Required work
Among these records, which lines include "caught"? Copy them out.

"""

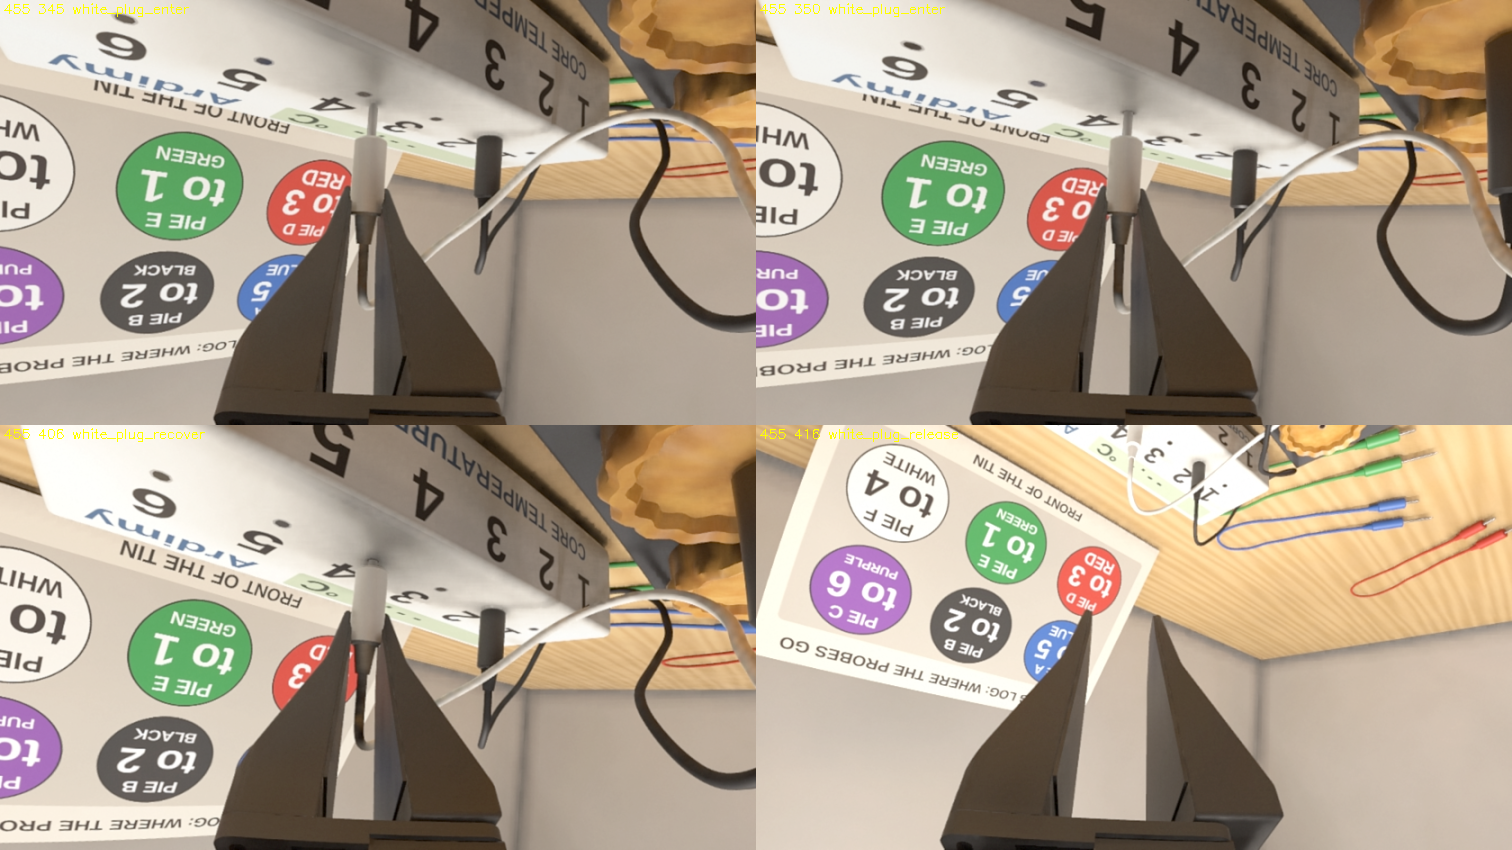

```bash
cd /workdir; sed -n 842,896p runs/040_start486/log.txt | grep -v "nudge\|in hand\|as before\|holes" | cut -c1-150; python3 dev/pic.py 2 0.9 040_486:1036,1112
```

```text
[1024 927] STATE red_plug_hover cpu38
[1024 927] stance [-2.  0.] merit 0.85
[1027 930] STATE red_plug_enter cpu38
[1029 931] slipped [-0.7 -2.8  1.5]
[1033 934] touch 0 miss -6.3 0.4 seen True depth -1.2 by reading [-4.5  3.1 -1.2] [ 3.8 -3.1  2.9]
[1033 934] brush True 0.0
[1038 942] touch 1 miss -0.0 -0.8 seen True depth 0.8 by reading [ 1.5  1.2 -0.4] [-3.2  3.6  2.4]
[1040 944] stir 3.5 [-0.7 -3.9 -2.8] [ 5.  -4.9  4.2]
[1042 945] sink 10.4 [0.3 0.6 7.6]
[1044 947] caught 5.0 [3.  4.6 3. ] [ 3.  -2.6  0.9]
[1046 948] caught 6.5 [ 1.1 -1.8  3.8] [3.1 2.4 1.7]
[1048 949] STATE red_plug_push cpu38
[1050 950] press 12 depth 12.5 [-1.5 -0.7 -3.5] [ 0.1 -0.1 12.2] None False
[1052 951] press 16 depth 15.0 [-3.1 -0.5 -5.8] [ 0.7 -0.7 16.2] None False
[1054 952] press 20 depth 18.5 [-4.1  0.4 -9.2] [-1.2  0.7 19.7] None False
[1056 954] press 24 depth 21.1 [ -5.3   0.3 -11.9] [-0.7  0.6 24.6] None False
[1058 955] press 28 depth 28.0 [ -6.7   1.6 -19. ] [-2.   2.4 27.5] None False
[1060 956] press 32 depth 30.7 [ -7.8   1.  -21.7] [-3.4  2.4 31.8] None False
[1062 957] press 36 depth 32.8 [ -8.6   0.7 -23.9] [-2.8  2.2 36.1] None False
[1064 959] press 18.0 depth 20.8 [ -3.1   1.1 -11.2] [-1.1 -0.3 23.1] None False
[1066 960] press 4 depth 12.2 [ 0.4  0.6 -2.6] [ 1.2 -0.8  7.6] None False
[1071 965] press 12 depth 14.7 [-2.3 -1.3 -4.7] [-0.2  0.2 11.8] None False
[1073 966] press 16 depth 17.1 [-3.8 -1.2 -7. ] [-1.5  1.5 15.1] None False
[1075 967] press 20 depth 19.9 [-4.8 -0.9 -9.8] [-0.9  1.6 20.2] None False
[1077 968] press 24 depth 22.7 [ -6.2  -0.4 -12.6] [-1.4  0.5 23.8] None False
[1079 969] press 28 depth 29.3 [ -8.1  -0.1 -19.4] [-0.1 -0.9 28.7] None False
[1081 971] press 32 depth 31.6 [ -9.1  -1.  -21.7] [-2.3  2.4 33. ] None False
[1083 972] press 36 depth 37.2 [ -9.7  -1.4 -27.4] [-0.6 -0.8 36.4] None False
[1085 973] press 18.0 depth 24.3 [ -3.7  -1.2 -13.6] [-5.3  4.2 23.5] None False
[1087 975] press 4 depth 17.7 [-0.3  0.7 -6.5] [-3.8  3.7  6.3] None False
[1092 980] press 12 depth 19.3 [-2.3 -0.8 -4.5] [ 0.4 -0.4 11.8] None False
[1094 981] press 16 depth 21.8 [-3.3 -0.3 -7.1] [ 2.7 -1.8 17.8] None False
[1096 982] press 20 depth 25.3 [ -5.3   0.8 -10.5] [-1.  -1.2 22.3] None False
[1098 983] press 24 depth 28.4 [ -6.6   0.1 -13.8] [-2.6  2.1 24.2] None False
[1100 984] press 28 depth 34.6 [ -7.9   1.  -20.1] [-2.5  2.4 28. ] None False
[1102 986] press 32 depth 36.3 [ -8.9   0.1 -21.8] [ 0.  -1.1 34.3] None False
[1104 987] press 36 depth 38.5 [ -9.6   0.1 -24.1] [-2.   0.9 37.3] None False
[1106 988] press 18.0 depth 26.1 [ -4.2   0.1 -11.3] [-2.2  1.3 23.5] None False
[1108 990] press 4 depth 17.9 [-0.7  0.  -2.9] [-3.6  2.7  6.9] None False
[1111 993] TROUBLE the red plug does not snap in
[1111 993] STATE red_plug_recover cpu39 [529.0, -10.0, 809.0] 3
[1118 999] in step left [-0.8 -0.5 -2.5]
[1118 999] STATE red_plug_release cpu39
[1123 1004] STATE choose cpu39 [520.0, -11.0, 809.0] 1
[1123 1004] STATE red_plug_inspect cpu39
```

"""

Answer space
[1044 947] caught 5.0 [3.  4.6 3. ] [ 3.  -2.6  0.9]
[1046 948] caught 6.5 [ 1.1 -1.8  3.8] [3.1 2.4 1.7]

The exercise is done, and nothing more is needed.